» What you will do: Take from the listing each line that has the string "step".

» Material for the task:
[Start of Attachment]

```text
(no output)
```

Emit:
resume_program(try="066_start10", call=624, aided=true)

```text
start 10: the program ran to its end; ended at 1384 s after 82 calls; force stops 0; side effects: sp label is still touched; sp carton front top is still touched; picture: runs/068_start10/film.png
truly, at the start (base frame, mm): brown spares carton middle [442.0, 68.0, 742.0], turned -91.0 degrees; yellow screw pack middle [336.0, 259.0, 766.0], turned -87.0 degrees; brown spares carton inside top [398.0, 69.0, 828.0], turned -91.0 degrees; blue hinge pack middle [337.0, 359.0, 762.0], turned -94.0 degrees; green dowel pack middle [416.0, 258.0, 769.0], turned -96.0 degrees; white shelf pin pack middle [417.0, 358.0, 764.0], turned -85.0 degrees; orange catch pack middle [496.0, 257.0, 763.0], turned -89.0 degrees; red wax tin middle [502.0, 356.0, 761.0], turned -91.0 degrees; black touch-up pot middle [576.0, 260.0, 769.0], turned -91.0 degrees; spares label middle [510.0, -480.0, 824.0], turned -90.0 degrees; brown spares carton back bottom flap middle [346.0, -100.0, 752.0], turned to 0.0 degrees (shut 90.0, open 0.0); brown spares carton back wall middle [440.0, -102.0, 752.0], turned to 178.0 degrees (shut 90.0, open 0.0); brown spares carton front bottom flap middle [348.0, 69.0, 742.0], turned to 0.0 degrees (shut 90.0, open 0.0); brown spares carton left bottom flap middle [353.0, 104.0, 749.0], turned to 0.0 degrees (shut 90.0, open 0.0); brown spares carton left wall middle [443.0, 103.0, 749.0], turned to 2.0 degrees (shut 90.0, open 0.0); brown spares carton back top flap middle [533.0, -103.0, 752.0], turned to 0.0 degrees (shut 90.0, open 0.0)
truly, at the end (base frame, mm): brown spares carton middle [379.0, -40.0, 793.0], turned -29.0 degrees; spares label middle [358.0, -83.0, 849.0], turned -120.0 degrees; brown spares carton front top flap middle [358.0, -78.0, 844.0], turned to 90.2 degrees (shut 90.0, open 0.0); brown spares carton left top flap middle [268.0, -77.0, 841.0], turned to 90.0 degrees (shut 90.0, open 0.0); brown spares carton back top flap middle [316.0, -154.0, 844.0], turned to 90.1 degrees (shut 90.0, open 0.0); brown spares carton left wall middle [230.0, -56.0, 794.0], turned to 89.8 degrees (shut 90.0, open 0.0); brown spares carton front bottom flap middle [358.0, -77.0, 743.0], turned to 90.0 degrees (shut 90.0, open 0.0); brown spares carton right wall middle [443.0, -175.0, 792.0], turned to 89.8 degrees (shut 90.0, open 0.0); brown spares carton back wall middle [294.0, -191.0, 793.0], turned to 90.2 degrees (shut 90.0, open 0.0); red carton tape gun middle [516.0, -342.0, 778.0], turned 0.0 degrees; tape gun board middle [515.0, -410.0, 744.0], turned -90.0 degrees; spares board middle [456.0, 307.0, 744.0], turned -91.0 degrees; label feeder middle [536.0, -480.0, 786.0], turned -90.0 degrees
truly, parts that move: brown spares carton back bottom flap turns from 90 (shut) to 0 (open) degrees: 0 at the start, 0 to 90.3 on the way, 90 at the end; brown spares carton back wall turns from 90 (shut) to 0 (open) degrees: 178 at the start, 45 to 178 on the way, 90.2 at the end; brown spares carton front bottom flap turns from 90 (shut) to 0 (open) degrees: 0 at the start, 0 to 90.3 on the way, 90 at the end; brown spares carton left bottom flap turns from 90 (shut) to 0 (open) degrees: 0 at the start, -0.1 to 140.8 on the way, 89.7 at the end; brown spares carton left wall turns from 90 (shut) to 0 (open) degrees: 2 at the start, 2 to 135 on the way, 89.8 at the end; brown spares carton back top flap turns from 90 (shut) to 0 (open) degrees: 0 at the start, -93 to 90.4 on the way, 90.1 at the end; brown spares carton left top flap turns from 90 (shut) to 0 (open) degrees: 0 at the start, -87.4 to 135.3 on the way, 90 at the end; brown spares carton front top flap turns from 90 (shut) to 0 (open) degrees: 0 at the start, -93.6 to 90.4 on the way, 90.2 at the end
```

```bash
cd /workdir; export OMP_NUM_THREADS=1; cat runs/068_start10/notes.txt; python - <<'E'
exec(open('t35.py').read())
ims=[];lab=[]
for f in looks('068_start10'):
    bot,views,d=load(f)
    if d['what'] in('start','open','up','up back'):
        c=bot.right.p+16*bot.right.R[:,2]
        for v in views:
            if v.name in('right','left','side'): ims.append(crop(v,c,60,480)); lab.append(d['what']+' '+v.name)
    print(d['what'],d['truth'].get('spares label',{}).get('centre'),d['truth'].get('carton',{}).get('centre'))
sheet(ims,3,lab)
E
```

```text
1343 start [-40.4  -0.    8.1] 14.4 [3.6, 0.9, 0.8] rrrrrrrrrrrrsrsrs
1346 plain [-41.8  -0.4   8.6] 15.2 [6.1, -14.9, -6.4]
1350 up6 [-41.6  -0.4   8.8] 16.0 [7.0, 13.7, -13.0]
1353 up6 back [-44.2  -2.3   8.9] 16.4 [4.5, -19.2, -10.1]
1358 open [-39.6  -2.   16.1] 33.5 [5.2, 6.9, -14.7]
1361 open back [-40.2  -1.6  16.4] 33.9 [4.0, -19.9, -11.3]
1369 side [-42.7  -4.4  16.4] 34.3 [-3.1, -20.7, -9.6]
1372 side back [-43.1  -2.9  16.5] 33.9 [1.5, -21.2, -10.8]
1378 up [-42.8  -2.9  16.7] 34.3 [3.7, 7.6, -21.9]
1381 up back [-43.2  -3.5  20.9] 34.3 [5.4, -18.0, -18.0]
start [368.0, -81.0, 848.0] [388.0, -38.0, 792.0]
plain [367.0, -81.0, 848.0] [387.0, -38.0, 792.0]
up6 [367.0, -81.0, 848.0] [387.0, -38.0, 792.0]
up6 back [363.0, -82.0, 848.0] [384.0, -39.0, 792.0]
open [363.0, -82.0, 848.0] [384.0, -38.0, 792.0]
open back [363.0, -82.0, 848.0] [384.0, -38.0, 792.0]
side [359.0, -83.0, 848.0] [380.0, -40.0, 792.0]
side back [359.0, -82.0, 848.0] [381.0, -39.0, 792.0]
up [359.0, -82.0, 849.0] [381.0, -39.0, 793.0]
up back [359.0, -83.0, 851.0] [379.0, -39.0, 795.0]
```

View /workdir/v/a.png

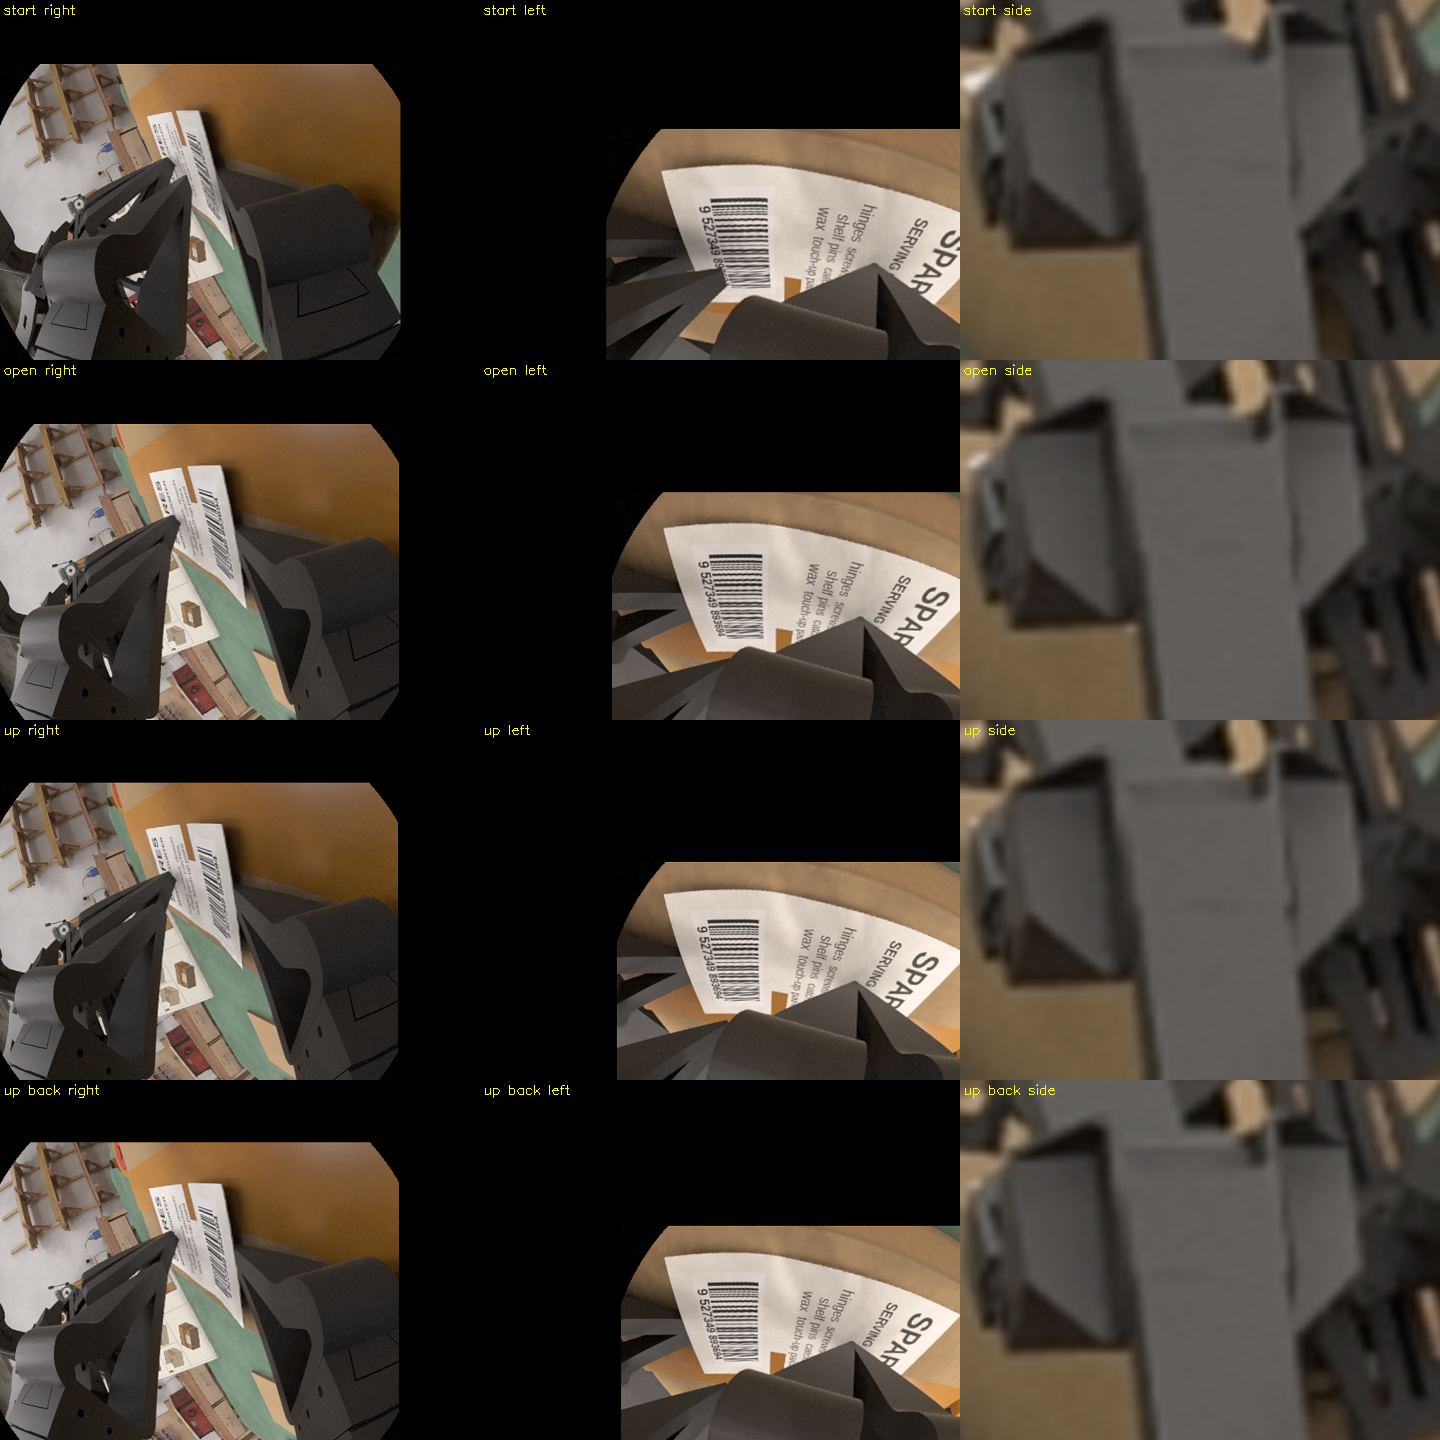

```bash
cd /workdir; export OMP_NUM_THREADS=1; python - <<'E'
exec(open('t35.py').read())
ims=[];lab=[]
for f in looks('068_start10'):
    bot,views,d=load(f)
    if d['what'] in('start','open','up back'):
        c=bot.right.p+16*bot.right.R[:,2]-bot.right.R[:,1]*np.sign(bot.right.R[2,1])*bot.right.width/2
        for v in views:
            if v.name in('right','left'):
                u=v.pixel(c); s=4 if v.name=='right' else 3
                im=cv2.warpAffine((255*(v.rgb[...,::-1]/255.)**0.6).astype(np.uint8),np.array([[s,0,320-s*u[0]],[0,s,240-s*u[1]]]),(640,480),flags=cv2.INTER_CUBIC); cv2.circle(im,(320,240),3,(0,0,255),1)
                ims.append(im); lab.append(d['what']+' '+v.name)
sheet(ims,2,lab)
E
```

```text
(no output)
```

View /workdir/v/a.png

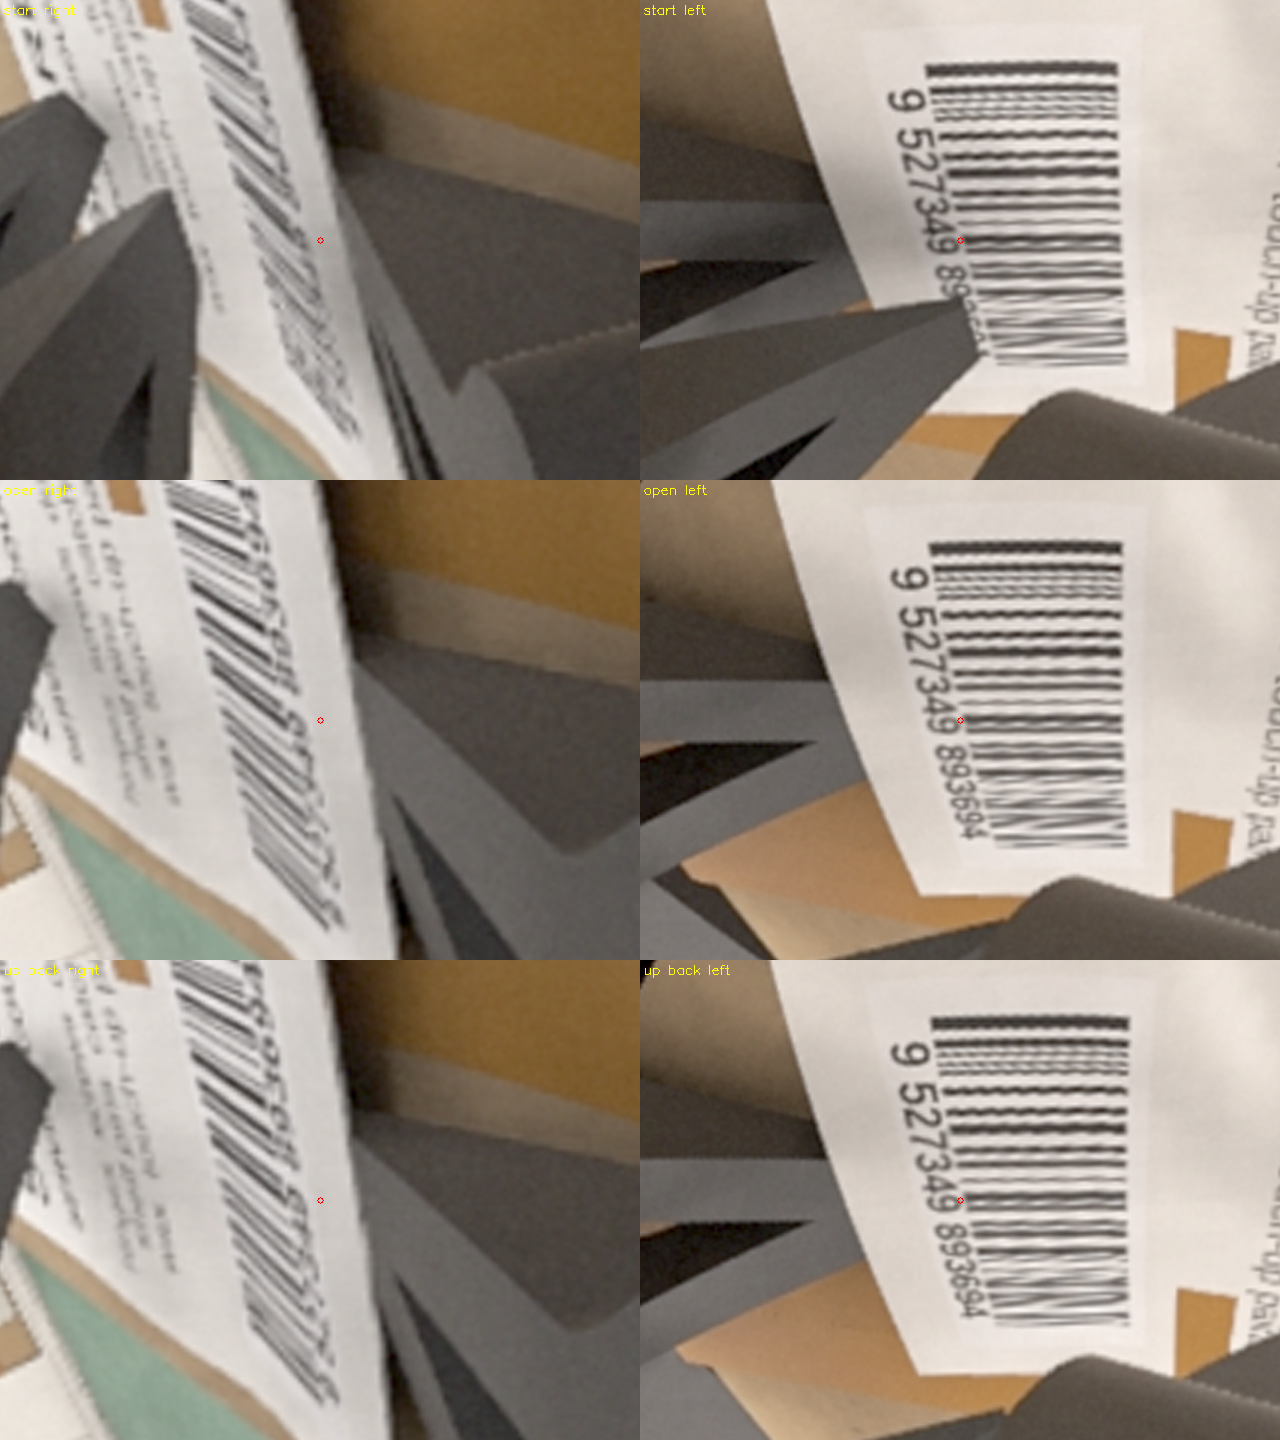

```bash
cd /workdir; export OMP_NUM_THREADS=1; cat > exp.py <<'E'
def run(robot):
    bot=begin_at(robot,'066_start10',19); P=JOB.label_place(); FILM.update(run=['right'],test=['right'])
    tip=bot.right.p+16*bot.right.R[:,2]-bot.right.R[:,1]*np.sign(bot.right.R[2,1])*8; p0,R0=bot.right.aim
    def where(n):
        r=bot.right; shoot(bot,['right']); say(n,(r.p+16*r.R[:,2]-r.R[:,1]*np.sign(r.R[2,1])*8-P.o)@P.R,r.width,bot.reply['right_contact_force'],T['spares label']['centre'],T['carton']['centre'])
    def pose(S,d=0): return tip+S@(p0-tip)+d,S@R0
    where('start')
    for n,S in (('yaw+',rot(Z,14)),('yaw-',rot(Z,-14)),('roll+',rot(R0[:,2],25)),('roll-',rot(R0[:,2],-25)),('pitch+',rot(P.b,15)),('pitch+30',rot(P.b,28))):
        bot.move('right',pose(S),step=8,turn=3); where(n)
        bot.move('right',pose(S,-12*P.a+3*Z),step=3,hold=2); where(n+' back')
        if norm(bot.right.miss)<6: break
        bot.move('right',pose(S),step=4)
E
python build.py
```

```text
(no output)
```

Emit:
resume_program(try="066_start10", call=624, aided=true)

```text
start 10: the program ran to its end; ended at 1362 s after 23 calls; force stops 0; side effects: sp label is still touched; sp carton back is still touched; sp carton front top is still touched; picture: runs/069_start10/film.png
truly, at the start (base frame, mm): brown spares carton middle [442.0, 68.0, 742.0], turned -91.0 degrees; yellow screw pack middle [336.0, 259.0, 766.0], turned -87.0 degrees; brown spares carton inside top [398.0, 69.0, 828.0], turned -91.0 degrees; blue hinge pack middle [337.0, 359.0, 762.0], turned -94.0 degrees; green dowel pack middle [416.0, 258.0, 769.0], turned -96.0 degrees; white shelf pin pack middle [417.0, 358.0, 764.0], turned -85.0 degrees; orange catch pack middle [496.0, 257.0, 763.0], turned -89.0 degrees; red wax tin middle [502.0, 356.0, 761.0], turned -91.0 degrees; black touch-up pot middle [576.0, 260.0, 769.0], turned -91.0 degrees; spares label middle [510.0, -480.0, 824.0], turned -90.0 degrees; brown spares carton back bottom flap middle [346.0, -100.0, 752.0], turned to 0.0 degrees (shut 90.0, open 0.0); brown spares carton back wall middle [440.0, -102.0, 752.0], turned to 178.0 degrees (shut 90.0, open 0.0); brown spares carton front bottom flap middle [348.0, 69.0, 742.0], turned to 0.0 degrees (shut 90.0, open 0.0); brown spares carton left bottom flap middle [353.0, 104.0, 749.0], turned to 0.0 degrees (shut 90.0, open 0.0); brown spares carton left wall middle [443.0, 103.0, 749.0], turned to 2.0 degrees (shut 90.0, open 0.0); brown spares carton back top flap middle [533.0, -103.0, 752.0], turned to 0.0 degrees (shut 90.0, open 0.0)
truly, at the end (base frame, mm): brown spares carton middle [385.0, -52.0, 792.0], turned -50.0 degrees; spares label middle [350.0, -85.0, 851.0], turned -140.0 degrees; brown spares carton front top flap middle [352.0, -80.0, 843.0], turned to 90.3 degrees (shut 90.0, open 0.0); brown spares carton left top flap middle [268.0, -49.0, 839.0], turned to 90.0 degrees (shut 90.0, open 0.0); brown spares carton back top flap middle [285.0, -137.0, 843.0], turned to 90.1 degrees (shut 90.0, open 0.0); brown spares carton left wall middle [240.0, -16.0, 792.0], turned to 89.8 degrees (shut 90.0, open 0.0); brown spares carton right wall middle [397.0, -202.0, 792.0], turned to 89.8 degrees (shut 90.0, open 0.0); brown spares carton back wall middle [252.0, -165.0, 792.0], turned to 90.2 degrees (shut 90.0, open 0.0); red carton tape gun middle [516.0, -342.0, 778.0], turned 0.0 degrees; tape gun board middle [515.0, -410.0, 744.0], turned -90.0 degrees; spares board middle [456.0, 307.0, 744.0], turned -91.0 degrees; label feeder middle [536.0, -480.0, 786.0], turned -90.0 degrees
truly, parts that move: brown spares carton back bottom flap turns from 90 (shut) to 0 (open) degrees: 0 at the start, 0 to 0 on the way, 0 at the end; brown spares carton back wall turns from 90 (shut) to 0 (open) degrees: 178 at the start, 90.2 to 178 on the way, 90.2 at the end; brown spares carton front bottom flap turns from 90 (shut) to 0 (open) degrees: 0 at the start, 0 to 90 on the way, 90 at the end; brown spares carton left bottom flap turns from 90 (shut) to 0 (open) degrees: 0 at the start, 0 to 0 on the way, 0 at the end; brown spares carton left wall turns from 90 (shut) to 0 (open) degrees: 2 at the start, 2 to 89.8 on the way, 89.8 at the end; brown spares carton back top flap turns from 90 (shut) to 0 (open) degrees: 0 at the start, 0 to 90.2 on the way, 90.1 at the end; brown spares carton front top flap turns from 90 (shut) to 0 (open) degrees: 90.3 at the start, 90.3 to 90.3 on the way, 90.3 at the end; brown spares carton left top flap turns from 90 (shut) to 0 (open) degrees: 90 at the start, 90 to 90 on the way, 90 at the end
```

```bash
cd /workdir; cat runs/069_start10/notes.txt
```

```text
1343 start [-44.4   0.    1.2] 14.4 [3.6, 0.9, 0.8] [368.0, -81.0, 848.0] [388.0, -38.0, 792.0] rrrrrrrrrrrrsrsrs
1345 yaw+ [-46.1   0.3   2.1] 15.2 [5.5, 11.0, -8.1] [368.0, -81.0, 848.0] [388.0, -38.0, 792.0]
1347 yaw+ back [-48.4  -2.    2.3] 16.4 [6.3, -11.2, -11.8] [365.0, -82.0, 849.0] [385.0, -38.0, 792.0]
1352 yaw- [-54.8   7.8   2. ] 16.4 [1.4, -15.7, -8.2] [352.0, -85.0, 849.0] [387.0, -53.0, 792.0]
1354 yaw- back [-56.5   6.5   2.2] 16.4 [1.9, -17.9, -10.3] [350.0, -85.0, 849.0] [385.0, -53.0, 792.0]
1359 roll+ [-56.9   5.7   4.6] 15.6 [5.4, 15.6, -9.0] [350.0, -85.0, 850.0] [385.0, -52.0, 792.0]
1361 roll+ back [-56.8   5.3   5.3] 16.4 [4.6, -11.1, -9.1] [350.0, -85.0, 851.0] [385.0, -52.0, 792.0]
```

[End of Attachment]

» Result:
        bot.move('right',pose(S),step=8,turn=3); where(n)
        bot.move('right',pose(S,-12*P.a+3*Z),step=3,hold=2); where(n+' back')
        bot.move('right',pose(S),step=4)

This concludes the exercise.